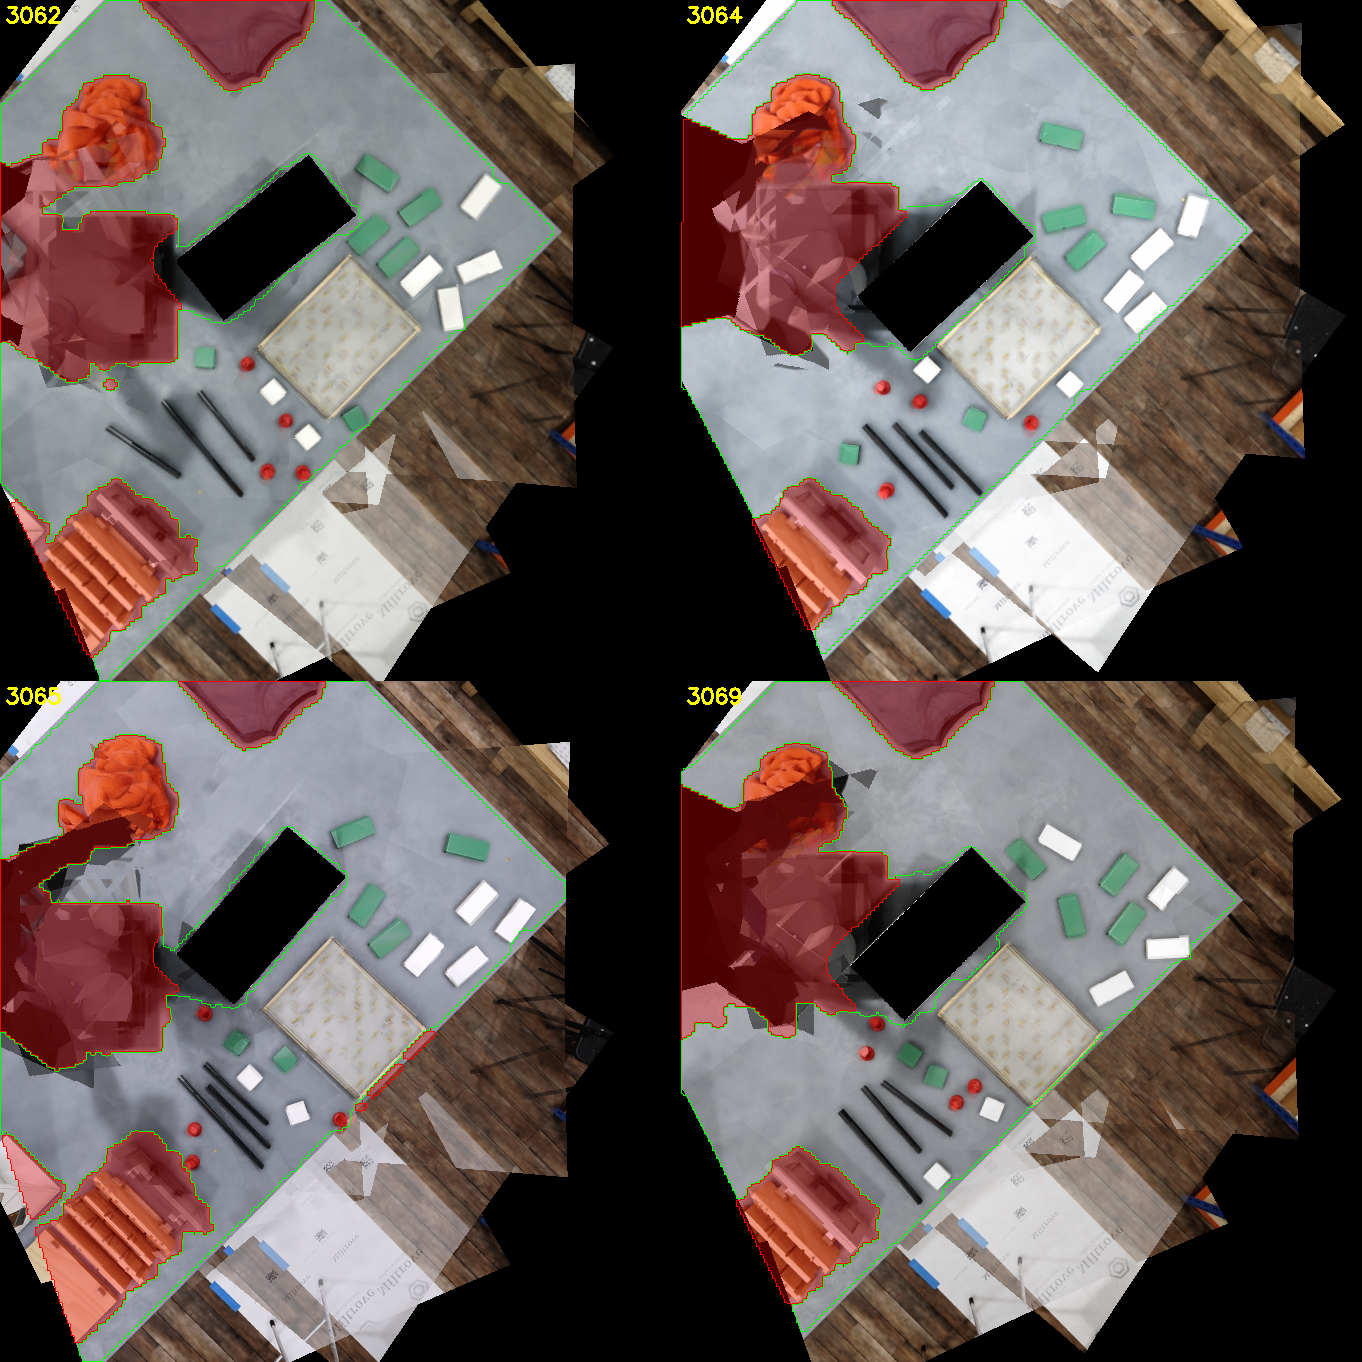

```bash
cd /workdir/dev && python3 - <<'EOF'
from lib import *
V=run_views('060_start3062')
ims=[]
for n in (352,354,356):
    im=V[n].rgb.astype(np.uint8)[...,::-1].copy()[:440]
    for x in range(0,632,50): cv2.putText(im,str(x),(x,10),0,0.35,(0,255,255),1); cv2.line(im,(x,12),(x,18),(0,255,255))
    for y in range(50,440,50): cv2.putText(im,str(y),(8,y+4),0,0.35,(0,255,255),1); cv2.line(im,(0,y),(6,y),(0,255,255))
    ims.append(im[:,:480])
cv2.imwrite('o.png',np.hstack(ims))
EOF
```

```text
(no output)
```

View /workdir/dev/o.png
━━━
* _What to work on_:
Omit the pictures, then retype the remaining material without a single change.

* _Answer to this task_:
```bash
cd /workdir/dev && python3 - <<'EOF'
from lib import *
V=run_views('060_start3062')
ims=[]
for n in (352,354,356):
    im=V[n].rgb.astype(np.uint8)[...,::-1].copy()[:440]
    for x in range(0,632,50): cv2.putText(im,str(x),(x,10),0,0.35,(0,255,255),1); cv2.line(im,(x,12),(x,18),(0,255,255))
    for y in range(50,440,50): cv2.putText(im,str(y),(8,y+4),0,0.35,(0,255,255),1); cv2.line(im,(0,y),(6,y),(0,255,255))
    ims.append(im[:,:480])
cv2.imwrite('o.png',np.hstack(ims))
EOF
```

```text
(no output)
```

View /workdir/dev/o.png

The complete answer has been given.